During a year there has been no variation in the general well-being of Inez, although she has been taken to hospitals in at least two more towns and has figured again as a sufferer from tuberculosis and appendicitis, and has written several times to friends that she was about to be operated on.

The diagnoses of several competent medical men are that the girl is a simulator or is an hysterical, and their findings show that she has lied tremendously about her past. (There were never any positive signs of hysteria, and our own opinion is that the case is much better called one of extreme simulation and misrepresentation, as in the diabetes and sputum affairs, etc., and of self-mutilation, as with the hairpin.)
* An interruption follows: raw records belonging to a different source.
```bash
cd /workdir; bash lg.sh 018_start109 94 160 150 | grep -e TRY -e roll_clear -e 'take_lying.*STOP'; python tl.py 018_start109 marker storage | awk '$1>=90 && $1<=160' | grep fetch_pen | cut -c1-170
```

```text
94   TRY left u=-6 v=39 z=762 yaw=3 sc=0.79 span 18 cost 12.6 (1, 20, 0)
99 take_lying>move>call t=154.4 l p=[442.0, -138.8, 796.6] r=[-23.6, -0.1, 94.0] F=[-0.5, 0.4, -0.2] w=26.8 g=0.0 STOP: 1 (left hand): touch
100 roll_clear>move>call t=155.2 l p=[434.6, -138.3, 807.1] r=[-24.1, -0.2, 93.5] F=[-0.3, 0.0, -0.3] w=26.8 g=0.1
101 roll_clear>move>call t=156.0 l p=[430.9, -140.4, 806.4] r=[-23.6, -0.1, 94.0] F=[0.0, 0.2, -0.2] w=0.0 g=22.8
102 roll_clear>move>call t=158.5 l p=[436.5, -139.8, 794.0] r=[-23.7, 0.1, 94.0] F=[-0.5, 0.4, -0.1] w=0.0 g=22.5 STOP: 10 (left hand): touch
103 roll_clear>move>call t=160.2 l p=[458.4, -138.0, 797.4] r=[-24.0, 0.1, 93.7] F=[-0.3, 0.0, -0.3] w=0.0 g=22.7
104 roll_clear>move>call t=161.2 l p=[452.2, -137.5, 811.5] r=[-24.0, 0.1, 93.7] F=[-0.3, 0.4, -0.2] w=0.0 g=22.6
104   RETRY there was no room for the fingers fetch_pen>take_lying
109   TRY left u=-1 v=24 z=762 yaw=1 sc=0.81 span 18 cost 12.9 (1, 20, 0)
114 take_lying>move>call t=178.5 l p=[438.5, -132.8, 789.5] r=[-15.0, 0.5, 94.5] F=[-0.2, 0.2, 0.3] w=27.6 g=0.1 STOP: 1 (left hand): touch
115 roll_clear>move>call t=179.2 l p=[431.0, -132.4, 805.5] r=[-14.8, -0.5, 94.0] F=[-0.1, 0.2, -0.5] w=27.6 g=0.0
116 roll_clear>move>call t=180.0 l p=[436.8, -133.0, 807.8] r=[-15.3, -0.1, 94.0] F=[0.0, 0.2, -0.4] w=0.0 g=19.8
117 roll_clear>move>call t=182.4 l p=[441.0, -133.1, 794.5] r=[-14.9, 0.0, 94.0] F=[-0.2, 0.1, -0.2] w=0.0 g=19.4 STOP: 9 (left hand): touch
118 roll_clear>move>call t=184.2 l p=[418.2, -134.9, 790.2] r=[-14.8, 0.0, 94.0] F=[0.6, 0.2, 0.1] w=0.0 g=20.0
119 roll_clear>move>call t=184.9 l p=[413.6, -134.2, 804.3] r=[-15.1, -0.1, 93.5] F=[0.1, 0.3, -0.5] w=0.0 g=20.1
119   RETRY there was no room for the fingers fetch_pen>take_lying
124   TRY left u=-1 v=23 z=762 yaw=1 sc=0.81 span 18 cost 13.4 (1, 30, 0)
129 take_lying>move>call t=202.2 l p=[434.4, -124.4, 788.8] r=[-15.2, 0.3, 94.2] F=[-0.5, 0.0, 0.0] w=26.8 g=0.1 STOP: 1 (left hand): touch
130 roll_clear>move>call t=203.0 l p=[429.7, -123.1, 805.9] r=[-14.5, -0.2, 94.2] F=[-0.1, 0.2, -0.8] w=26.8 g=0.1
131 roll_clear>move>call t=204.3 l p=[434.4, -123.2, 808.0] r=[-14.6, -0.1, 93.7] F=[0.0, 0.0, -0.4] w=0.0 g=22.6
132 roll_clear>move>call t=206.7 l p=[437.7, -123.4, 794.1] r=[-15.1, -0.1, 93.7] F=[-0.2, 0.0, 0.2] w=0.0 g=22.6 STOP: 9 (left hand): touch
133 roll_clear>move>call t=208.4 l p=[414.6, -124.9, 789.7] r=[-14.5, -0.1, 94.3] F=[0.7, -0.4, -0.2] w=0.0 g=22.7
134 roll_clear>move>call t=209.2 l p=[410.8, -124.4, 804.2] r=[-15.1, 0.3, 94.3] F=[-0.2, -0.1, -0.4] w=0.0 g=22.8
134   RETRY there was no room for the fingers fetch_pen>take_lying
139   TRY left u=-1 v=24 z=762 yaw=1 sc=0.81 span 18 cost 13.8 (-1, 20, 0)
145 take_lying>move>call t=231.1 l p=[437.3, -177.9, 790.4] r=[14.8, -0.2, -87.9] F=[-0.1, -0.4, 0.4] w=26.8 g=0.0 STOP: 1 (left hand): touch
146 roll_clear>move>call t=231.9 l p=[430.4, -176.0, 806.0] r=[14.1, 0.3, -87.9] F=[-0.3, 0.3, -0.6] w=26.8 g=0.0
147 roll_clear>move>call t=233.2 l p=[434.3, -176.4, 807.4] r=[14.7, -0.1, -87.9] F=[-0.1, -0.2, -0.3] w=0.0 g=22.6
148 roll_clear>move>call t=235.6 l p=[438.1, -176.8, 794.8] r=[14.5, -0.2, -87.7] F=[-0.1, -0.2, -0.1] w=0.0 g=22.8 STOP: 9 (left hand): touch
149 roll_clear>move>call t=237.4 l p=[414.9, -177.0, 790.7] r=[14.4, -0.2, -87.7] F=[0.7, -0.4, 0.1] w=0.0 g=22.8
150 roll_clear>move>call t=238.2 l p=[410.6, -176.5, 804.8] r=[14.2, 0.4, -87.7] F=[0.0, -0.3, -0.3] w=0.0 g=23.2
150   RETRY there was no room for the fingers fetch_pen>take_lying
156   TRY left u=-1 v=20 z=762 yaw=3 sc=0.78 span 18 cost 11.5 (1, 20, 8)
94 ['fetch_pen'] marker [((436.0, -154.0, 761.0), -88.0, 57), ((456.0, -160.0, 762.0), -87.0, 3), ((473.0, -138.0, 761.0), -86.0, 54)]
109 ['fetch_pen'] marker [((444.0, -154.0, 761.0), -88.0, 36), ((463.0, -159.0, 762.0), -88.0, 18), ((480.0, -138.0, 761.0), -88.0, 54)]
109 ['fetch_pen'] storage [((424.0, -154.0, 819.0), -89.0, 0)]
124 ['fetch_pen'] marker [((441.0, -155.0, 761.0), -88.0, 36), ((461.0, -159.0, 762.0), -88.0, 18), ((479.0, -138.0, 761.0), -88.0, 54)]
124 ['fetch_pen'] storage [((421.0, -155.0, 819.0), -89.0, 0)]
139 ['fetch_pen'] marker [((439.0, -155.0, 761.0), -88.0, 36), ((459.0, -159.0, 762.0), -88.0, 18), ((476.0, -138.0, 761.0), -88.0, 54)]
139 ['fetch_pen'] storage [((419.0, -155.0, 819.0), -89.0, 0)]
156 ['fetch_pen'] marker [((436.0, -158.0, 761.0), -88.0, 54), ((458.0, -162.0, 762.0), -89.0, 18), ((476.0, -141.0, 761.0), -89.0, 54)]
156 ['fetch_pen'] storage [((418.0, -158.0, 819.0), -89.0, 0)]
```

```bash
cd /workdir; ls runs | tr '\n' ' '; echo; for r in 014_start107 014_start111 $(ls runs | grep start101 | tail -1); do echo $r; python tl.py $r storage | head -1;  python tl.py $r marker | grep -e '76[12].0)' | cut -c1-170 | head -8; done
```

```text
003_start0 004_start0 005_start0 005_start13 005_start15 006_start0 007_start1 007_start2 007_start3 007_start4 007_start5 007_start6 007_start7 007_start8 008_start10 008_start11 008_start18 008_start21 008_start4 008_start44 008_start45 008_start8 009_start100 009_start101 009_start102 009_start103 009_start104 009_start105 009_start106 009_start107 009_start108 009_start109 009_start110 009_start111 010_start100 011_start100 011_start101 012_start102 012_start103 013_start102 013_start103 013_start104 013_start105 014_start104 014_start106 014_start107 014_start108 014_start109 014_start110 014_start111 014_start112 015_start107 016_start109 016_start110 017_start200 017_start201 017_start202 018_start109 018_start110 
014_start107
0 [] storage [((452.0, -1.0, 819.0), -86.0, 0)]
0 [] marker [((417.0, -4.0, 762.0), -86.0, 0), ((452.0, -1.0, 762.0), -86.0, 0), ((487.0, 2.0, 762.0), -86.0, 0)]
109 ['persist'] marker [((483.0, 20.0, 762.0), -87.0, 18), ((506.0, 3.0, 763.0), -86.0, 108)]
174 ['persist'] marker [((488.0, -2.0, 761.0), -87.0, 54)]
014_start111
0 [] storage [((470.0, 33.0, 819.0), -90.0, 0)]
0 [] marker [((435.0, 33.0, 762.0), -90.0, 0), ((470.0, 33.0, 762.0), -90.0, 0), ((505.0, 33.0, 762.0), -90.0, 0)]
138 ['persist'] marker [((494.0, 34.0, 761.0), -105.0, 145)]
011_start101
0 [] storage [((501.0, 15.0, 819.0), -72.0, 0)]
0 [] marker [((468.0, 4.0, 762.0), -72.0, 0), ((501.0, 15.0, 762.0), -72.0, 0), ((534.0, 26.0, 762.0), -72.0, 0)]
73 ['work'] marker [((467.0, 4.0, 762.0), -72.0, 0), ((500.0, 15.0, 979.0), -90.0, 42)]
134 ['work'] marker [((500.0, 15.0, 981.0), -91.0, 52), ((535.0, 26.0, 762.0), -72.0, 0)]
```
We have had ample opportunity to become acquainted with Inez's mental qualities. She has repeatedly been given tests for mental ability. As judged by the average of those seen in our court work we are forced to regard her as having ability clearly above the normal. Her perceptions are keen and quick. She works planfully and rapidly with our concrete problems and shows good powers of mental representation. It is notable that she is very keen to do her best on tests and takes much delight in a good record. Her psychomotor control is astonishingly good. In a certain tapping test, which we consider well done if the individual has succeeded in tapping in 90 squares in 30 seconds, she did 117 and 129 at two successive trials with only one error in each. This is next to the best record we have ever seen. Our puzzle box, which is seldom opened in less than 2 minutes, she planfully attacked and conquered in 52 seconds. She also rapidly put it together again, which is an unusual performance. Reaction times on the antonym test, giving the opposites to words, were very low; average 1.4 seconds. Her immediate memory for words was normal, but nothing extraordinary. She gave correctly, although not quite in logical order, 18 out of 20 items on a passage which she read herself. On a passage read four times to her she gave 11 out of 12 items in correct sequence. The Kent-Rosanoff association test showed, to our surprise, nothing peculiar. Notwithstanding her known social characteristics, there were very few egocentric or subjective reactions.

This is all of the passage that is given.